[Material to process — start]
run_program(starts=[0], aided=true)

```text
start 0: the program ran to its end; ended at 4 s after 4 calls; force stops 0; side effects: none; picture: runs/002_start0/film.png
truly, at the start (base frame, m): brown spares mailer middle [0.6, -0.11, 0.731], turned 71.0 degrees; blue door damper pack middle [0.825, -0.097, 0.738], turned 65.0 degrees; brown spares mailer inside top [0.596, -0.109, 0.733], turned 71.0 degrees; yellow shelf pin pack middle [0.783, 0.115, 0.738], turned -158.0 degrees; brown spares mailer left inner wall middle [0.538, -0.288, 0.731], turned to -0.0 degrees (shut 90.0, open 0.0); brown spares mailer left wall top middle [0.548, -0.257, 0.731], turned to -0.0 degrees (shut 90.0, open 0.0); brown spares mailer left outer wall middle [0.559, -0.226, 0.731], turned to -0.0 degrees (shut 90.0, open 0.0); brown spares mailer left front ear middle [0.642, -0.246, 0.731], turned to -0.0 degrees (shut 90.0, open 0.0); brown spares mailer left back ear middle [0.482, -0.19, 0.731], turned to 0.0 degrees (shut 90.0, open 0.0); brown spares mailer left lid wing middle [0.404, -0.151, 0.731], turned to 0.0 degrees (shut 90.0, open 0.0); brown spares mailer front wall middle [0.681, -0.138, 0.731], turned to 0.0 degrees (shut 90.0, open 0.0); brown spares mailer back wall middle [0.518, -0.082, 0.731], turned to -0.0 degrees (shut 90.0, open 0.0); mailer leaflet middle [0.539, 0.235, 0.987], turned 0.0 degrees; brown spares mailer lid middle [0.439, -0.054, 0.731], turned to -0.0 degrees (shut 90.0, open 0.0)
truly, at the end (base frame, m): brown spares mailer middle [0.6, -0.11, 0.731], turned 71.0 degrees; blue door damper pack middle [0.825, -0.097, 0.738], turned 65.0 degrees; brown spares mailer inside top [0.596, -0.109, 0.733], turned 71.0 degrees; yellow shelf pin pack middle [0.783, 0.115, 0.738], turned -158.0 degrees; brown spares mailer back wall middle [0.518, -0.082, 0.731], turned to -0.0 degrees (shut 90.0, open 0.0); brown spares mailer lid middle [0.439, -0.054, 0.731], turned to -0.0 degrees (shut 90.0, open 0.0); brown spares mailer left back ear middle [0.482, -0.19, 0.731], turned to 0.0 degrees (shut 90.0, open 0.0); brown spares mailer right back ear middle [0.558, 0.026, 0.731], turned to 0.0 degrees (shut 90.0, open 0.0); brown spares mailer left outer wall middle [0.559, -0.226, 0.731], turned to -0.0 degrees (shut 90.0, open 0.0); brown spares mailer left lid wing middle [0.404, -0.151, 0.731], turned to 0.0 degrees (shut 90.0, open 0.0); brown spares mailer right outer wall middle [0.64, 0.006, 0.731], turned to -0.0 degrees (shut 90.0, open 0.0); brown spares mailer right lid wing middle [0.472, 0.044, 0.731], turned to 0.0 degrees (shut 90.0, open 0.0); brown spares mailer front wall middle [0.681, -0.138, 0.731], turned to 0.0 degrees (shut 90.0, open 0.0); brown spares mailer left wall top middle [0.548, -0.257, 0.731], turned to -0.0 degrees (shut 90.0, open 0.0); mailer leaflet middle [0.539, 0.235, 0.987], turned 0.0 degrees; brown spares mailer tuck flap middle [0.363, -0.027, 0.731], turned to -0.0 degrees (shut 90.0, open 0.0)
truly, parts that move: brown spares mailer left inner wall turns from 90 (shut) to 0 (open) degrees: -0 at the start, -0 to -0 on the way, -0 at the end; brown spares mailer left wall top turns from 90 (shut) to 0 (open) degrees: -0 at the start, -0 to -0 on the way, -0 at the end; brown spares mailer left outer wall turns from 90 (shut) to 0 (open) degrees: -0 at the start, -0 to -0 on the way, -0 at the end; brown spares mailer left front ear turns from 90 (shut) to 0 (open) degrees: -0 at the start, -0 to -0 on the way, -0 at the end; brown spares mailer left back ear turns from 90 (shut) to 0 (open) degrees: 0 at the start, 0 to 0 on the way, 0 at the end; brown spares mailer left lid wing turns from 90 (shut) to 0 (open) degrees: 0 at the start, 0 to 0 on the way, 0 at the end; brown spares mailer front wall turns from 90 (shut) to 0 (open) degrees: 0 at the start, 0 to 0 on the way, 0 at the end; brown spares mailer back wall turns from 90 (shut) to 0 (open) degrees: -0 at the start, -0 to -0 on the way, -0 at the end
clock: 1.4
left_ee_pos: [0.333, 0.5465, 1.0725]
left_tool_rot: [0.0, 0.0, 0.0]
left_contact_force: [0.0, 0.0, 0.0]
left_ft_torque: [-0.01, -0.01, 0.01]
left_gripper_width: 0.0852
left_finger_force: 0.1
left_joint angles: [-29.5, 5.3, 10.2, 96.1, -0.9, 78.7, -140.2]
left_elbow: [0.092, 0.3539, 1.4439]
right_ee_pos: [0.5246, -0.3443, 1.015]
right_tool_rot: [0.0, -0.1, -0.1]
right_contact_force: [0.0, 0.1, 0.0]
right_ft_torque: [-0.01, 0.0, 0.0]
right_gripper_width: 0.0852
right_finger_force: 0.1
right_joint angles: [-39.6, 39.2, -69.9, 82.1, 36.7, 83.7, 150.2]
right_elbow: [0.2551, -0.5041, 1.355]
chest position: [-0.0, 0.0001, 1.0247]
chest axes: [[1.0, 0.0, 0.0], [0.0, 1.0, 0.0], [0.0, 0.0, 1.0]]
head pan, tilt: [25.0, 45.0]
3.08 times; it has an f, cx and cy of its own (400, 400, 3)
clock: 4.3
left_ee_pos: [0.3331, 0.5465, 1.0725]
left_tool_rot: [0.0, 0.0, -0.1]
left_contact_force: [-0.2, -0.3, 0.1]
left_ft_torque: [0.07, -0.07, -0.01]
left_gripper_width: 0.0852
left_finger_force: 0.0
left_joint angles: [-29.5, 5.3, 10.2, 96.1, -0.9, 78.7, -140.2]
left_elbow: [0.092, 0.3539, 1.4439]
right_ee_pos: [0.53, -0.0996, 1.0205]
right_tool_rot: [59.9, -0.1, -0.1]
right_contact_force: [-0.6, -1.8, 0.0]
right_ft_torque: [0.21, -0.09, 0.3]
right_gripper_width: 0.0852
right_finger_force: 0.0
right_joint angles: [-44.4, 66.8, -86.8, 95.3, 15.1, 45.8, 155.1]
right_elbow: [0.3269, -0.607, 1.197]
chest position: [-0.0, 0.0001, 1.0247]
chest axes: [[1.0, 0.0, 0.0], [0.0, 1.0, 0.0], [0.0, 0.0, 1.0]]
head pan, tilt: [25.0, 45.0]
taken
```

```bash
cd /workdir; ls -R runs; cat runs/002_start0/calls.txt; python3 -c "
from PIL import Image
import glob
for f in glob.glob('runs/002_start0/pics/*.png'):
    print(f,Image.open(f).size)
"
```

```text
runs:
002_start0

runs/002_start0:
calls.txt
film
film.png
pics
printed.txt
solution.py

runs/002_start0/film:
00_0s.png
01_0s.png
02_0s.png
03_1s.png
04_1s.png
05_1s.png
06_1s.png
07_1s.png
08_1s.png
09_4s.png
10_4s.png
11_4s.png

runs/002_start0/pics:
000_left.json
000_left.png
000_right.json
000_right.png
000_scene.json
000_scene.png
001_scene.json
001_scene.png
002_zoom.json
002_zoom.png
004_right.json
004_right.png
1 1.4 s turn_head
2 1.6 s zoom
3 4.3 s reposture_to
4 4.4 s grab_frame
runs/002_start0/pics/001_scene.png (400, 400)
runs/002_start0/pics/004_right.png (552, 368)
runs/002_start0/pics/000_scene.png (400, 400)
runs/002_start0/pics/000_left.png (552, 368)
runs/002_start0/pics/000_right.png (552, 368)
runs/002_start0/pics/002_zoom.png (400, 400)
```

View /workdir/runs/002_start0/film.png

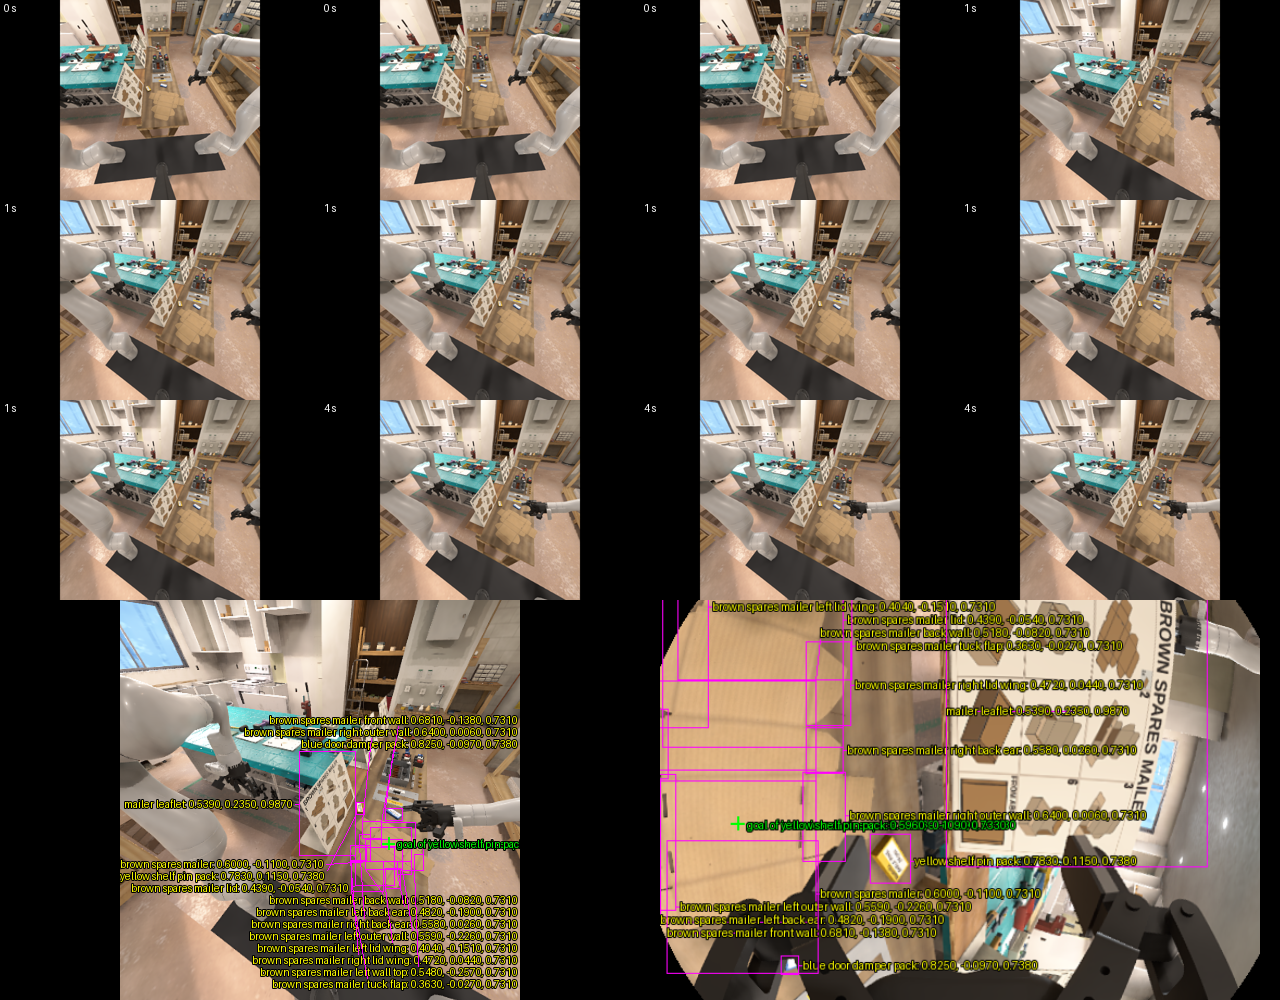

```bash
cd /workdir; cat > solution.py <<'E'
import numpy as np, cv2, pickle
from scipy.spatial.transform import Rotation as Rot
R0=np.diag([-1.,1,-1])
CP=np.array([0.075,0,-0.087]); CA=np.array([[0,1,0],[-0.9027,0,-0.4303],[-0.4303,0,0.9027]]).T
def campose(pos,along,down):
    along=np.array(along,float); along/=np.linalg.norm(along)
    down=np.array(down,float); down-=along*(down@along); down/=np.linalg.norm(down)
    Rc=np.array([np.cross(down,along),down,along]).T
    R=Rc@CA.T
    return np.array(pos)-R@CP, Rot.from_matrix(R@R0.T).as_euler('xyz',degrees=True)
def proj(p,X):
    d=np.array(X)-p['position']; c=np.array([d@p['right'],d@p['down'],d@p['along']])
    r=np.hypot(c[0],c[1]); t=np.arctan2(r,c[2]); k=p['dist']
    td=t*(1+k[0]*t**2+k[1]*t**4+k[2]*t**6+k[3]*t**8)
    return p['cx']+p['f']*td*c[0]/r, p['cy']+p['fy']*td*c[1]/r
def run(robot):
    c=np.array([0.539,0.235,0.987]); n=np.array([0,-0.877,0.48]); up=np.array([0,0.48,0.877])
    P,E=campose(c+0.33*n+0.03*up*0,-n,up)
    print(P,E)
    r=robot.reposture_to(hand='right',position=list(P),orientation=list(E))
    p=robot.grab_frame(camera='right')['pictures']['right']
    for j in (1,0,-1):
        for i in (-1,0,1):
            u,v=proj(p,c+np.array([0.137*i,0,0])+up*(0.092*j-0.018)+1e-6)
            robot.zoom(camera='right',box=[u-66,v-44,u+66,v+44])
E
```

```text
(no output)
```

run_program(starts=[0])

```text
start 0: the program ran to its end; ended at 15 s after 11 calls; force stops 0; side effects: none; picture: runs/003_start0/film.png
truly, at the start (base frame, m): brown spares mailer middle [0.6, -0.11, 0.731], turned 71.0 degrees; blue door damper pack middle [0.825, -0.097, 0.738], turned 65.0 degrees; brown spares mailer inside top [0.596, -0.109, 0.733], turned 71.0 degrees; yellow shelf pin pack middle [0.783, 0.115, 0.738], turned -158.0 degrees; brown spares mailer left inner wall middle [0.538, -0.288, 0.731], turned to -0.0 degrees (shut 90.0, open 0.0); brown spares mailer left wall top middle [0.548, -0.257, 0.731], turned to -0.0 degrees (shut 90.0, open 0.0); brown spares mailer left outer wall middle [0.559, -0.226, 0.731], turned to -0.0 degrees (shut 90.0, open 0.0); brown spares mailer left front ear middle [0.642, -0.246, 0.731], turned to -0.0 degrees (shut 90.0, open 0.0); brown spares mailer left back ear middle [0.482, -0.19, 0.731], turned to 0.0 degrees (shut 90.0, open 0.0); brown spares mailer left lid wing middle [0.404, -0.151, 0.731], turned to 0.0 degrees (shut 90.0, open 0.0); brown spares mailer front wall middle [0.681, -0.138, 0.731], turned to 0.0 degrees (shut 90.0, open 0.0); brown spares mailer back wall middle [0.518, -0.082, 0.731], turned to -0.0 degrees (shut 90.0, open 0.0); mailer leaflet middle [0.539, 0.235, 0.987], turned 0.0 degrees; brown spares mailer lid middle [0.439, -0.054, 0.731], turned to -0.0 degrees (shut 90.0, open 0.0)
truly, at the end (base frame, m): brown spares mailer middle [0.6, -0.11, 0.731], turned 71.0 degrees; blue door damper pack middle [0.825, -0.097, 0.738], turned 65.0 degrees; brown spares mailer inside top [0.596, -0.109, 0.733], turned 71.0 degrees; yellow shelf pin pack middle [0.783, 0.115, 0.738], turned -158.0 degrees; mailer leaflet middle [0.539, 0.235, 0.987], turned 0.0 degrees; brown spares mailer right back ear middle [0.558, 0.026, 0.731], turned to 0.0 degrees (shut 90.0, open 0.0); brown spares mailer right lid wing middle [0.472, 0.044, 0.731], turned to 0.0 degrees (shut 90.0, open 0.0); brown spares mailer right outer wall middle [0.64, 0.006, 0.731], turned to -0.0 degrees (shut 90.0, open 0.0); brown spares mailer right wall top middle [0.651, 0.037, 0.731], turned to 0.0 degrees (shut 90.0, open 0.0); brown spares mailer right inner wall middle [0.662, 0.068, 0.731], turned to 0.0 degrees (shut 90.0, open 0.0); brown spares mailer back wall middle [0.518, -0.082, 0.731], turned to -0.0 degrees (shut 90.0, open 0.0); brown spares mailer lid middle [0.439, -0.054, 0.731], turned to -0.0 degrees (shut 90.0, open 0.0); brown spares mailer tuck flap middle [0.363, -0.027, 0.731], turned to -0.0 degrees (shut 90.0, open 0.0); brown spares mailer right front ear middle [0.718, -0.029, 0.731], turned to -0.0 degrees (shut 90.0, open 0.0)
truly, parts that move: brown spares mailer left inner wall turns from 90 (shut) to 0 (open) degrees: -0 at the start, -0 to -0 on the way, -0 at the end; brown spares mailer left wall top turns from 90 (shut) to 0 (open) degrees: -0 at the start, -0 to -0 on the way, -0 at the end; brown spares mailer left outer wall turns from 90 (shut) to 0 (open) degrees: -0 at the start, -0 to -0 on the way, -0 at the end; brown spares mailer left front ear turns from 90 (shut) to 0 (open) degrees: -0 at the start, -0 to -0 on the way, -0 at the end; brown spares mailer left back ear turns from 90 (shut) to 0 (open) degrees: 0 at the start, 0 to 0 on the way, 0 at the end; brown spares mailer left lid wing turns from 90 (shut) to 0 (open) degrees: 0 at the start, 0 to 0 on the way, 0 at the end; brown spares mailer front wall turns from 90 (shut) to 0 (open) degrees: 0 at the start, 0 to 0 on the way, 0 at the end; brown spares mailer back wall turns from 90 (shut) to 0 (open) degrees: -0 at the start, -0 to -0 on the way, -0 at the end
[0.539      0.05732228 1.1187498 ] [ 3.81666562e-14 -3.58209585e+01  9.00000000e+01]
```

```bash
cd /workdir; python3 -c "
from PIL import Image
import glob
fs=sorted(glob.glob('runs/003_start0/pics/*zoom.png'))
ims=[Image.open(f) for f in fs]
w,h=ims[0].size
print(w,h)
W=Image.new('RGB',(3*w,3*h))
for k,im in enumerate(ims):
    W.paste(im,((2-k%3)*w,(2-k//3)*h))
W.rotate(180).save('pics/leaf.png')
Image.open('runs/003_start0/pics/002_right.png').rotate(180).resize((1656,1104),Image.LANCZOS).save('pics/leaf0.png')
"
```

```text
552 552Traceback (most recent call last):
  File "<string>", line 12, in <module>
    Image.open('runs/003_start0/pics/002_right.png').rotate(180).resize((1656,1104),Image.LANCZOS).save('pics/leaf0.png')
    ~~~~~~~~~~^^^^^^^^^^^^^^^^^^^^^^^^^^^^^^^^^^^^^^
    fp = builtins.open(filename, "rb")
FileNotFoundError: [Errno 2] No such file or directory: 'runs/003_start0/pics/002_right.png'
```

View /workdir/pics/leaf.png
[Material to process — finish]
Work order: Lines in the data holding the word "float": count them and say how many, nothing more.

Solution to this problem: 2